The seven best value buys in 2018
By Kristen McGachey, 12 Jan 18
Predicting higher volatility and lower asset class correlation this year, Canaccord Genuity Wealth Management’s Simon McGarry believes there will be plenty of “canny investment opportunities” He shares his seven best value stock buys with Portfolio Adviser.
The UK’s biggest retail bank has come along way since the aftermath of the global financial crisis, noted McGarry, miraculously emerging as “a low-risk bank with 95% of its assets domestically based”.
Thanks to the massive restructuring efforts spearheaded by CEO Antόnio Horta Osόrio, the bank is now free from the shackles of government ownership last year , resumed paying a dividend in 2015 after a six-year hiatus and announced a special dividend of 0.5p per share last year.

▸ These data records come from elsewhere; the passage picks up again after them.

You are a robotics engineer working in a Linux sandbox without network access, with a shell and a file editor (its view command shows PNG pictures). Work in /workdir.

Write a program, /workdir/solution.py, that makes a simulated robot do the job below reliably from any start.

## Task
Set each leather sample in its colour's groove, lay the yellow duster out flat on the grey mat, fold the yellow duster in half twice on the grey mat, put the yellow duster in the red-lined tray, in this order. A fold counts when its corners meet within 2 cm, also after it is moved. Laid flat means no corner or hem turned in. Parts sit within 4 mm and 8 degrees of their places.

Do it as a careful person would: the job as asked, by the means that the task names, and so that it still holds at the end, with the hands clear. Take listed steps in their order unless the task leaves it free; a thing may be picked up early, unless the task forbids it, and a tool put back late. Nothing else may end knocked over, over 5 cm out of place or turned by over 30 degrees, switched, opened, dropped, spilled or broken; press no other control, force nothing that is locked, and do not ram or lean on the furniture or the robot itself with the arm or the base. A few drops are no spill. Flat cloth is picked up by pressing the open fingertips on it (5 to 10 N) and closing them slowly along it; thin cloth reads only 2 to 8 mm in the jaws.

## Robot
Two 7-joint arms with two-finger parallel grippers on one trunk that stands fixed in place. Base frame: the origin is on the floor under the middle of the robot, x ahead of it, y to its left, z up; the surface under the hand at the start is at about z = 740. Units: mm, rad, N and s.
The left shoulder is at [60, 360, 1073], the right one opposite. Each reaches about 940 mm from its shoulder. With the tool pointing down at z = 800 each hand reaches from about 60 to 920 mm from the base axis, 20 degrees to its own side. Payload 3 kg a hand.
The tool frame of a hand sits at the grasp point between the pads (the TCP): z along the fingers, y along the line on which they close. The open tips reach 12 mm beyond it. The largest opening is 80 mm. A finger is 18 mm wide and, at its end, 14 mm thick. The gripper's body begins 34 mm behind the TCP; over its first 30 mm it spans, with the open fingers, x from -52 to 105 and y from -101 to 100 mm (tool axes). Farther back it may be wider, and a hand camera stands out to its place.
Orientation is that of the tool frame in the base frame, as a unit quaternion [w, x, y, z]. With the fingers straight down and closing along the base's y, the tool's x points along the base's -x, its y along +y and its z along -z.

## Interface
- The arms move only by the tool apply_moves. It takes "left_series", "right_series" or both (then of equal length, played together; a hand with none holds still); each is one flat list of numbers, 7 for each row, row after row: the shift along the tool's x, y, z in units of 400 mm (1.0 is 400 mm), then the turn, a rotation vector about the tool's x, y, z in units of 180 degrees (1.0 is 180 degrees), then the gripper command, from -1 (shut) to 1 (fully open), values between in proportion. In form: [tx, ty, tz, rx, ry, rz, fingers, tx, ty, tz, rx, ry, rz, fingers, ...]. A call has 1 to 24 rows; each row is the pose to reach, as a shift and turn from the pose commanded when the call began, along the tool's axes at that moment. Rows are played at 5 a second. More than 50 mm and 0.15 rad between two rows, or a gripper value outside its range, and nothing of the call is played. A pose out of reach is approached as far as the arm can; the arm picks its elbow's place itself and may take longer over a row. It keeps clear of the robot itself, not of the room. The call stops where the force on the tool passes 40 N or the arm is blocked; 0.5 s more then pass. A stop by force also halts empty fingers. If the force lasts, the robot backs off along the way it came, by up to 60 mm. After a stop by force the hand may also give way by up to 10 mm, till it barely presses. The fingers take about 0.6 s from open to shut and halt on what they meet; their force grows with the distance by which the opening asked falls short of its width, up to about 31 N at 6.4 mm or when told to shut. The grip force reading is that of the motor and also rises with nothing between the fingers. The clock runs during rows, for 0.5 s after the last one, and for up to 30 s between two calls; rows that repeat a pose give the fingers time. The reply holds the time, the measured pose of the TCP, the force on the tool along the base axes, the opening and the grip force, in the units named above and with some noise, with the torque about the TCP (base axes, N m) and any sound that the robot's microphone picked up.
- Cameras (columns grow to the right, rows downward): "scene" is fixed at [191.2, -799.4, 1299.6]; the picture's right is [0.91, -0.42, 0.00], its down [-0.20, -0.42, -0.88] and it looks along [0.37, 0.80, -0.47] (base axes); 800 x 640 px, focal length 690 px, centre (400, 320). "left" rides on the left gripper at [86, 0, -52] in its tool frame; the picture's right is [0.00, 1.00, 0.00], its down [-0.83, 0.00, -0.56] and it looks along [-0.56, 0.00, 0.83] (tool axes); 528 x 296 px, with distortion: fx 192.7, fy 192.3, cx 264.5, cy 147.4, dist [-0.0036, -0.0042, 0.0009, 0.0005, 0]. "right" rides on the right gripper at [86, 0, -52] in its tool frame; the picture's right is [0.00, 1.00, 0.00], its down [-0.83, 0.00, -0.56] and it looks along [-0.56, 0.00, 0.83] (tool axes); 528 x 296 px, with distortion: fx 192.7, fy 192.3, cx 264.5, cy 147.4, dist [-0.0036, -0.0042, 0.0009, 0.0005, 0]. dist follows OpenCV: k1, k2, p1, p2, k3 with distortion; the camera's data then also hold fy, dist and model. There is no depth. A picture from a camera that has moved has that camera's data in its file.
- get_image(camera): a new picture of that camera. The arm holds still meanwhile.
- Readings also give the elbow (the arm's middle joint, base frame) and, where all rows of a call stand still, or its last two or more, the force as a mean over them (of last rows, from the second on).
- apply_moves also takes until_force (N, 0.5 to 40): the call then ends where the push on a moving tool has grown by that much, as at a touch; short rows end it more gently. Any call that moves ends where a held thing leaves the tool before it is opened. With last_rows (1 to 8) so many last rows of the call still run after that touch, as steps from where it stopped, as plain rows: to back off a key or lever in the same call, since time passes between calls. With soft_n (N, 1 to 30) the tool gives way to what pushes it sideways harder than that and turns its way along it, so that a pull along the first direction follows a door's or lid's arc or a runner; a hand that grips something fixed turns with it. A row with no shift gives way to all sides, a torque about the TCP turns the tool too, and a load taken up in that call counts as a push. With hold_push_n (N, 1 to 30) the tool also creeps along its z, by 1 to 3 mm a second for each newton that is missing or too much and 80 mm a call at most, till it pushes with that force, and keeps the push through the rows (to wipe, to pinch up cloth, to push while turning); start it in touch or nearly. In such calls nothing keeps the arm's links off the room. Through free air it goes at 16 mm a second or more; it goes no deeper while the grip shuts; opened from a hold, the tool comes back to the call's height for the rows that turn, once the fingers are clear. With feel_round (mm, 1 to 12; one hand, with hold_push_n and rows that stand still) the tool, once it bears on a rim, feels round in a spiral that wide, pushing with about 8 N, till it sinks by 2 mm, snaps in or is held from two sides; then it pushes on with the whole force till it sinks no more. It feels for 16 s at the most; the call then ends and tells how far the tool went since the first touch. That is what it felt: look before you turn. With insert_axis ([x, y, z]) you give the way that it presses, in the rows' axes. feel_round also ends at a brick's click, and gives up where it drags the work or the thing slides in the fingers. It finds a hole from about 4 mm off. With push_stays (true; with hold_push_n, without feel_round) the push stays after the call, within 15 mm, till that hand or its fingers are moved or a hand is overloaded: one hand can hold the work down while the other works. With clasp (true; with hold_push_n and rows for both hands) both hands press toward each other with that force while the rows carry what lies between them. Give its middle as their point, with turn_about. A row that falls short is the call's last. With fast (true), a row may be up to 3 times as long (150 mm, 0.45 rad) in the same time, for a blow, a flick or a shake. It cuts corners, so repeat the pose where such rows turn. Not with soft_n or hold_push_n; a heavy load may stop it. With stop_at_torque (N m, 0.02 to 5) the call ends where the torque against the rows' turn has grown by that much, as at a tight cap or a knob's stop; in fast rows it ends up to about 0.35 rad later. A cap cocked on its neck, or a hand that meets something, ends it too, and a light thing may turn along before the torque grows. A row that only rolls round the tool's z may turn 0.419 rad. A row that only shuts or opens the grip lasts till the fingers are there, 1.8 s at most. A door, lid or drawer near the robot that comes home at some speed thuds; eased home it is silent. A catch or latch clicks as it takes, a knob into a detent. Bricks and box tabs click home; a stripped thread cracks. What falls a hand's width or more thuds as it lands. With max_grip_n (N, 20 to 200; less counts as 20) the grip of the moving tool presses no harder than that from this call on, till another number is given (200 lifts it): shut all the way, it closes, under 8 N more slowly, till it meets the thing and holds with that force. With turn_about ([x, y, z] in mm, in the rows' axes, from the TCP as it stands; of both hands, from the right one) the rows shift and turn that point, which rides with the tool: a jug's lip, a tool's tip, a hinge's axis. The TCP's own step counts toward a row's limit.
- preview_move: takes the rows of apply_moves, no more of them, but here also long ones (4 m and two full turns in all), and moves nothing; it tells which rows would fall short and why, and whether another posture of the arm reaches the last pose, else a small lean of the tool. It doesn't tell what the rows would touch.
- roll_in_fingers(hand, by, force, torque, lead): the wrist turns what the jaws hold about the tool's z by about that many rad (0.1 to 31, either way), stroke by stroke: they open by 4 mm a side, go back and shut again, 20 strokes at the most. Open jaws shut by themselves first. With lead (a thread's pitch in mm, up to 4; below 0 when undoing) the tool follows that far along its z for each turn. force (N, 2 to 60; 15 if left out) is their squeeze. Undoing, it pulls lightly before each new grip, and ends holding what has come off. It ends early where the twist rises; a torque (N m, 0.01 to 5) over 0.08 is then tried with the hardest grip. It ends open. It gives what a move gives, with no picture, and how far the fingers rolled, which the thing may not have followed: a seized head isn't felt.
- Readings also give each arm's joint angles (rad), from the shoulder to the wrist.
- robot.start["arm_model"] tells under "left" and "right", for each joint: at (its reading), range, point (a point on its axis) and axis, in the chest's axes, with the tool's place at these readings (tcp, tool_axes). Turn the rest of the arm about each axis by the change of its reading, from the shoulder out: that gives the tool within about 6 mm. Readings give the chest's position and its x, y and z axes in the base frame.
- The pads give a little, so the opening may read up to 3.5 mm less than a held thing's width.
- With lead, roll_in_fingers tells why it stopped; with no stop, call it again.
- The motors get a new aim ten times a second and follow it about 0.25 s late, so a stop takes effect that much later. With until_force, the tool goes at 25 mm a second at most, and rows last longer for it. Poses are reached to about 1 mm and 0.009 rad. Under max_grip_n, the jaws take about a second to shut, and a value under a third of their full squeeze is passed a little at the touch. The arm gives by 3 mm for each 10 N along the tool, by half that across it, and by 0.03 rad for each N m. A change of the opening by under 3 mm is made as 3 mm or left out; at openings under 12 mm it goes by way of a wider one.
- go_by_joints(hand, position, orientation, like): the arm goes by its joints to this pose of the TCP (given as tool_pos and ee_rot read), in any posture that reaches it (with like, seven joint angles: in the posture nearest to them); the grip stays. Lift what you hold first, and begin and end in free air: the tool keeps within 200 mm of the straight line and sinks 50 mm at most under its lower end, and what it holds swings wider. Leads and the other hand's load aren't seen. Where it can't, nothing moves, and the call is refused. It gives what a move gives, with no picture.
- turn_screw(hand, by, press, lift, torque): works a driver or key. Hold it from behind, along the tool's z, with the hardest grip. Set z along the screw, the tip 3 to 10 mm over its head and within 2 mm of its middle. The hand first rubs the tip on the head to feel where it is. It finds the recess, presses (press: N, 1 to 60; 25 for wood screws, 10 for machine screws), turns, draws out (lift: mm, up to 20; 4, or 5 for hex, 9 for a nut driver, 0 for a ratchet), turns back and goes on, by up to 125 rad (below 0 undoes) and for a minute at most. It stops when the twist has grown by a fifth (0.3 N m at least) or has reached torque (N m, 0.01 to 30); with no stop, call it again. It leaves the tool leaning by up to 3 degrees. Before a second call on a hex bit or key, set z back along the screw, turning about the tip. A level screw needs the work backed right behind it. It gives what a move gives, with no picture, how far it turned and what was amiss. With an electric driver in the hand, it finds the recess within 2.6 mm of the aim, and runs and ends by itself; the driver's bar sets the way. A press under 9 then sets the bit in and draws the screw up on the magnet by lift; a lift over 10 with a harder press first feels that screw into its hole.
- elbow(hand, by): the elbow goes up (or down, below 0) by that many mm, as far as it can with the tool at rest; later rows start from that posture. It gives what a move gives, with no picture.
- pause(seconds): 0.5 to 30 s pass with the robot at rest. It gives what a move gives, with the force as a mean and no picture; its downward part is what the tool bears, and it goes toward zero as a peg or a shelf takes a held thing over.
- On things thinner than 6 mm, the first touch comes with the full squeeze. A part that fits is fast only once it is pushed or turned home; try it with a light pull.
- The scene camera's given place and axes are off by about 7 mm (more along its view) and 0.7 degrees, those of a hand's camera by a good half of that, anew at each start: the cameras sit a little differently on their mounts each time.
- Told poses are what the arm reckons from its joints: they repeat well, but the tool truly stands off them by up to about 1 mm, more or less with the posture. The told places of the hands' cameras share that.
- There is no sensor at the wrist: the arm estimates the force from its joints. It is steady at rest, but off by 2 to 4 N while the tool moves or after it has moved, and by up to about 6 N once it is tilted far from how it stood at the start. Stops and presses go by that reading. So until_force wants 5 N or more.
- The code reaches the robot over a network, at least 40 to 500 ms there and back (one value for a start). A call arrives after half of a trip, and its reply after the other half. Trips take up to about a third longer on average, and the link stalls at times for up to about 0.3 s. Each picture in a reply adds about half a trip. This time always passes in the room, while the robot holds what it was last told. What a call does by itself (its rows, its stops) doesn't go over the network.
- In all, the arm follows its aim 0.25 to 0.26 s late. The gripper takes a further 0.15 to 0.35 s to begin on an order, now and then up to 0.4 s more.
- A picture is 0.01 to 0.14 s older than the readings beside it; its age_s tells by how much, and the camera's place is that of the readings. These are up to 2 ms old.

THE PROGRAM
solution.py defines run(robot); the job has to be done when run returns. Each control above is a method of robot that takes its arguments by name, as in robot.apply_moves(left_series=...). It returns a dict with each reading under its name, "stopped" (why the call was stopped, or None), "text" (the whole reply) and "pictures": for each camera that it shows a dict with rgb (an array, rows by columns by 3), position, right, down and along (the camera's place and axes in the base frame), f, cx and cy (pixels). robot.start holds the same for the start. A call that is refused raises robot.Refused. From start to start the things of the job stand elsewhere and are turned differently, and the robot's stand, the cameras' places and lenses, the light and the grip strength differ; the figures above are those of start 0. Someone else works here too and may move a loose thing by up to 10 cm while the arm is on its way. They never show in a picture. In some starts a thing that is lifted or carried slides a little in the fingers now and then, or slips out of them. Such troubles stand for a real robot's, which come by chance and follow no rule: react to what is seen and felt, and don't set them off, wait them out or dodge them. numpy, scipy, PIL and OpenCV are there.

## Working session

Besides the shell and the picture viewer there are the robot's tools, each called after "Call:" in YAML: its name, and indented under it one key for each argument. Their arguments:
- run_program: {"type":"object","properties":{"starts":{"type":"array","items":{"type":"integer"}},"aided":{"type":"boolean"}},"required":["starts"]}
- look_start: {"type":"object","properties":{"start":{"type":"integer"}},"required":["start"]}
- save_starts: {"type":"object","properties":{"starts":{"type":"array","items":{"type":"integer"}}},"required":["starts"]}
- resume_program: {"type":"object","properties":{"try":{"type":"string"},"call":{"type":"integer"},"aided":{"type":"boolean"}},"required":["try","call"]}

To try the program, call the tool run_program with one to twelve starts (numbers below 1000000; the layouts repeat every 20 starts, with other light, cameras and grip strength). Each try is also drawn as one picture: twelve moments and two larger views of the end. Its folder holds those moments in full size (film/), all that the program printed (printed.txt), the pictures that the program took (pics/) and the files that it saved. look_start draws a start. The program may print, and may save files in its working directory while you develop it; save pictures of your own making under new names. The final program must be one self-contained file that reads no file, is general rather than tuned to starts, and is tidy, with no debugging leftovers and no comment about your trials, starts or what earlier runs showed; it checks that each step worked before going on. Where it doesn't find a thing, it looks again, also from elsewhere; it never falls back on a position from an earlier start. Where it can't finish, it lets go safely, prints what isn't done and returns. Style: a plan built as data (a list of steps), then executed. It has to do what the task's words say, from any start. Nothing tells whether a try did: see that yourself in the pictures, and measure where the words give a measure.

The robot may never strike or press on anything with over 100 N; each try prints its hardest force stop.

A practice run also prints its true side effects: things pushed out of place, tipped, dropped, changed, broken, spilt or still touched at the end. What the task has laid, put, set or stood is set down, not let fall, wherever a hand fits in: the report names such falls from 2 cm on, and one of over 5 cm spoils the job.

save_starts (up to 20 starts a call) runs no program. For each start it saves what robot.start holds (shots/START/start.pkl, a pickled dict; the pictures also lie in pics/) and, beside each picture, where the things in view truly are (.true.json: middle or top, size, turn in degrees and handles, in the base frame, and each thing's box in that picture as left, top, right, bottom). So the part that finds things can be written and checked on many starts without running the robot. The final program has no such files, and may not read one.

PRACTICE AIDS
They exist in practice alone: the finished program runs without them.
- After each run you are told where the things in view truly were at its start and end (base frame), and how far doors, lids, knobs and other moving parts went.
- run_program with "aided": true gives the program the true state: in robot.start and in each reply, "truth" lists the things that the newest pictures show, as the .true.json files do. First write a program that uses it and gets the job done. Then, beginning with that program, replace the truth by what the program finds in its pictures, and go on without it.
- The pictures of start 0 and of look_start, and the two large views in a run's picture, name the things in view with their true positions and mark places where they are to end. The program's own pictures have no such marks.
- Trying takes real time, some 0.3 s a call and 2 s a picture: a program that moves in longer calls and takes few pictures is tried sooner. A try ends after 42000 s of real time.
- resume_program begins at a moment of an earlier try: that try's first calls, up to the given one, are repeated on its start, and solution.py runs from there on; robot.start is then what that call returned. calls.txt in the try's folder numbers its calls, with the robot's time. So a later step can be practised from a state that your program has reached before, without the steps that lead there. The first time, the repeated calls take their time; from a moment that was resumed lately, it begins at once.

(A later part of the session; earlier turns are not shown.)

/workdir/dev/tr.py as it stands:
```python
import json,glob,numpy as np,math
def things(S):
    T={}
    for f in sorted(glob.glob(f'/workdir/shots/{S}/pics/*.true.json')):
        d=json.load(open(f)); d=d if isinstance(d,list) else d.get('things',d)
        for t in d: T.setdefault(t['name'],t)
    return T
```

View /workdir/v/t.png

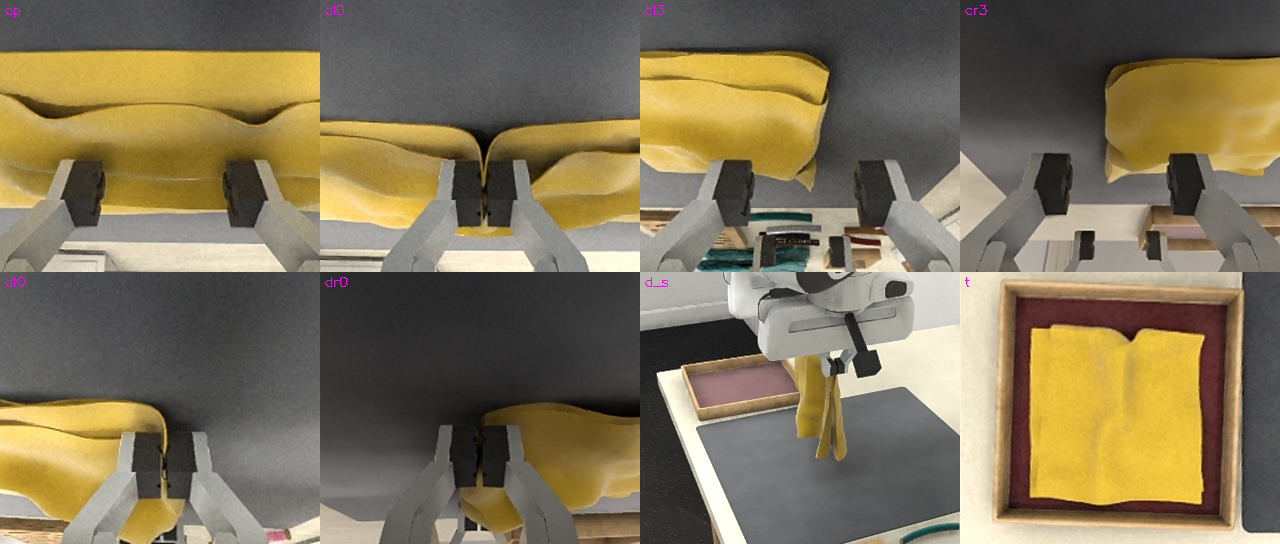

“With Brexit looming, we believe Lloyds can weather any short-term volatility,” he explained.
“The acquisition of MBNA’s £7bn credit card book from BoA looks sensible – overnight this brings its market share in UK credit cards from 15% to 26%, just behind Barclaycard.
“PPI refuses to go away, but investors took comfort from its third quarter 2017 results when no additional provision was required. With the August 2019 PPI cut-off date now firmly in place, the market should soon start to value Lloyds on its ability to generate and return capital to shareholders.”